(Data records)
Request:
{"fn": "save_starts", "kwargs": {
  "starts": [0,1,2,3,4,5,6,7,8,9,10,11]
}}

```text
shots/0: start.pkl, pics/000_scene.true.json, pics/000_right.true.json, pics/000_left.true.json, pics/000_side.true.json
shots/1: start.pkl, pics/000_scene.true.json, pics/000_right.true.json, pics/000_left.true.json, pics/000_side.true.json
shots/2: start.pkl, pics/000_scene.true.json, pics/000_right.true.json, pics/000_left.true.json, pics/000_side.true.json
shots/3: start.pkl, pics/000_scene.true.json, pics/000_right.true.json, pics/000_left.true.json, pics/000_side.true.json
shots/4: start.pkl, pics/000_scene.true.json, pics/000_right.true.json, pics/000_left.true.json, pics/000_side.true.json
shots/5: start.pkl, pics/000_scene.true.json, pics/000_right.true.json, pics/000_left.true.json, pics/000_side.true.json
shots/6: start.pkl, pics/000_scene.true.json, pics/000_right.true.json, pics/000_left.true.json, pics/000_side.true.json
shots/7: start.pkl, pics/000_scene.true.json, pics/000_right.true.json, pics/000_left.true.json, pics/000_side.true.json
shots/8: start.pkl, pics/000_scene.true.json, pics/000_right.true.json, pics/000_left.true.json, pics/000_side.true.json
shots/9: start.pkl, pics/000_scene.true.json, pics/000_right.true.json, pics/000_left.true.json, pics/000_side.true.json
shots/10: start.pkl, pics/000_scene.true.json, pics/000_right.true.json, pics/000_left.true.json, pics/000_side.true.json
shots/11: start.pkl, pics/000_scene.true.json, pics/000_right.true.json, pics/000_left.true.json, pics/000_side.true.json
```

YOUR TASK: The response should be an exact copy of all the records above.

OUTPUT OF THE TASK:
Request:
{"fn": "save_starts", "kwargs": {
  "starts": [0,1,2,3,4,5,6,7,8,9,10,11]
}}

```text
shots/0: start.pkl, pics/000_scene.true.json, pics/000_right.true.json, pics/000_left.true.json, pics/000_side.true.json
shots/1: start.pkl, pics/000_scene.true.json, pics/000_right.true.json, pics/000_left.true.json, pics/000_side.true.json
shots/2: start.pkl, pics/000_scene.true.json, pics/000_right.true.json, pics/000_left.true.json, pics/000_side.true.json
shots/3: start.pkl, pics/000_scene.true.json, pics/000_right.true.json, pics/000_left.true.json, pics/000_side.true.json
shots/4: start.pkl, pics/000_scene.true.json, pics/000_right.true.json, pics/000_left.true.json, pics/000_side.true.json
shots/5: start.pkl, pics/000_scene.true.json, pics/000_right.true.json, pics/000_left.true.json, pics/000_side.true.json
shots/6: start.pkl, pics/000_scene.true.json, pics/000_right.true.json, pics/000_left.true.json, pics/000_side.true.json
shots/7: start.pkl, pics/000_scene.true.json, pics/000_right.true.json, pics/000_left.true.json, pics/000_side.true.json
shots/8: start.pkl, pics/000_scene.true.json, pics/000_right.true.json, pics/000_left.true.json, pics/000_side.true.json
shots/9: start.pkl, pics/000_scene.true.json, pics/000_right.true.json, pics/000_left.true.json, pics/000_side.true.json
shots/10: start.pkl, pics/000_scene.true.json, pics/000_right.true.json, pics/000_left.true.json, pics/000_side.true.json
shots/11: start.pkl, pics/000_scene.true.json, pics/000_right.true.json, pics/000_left.true.json, pics/000_side.true.json
```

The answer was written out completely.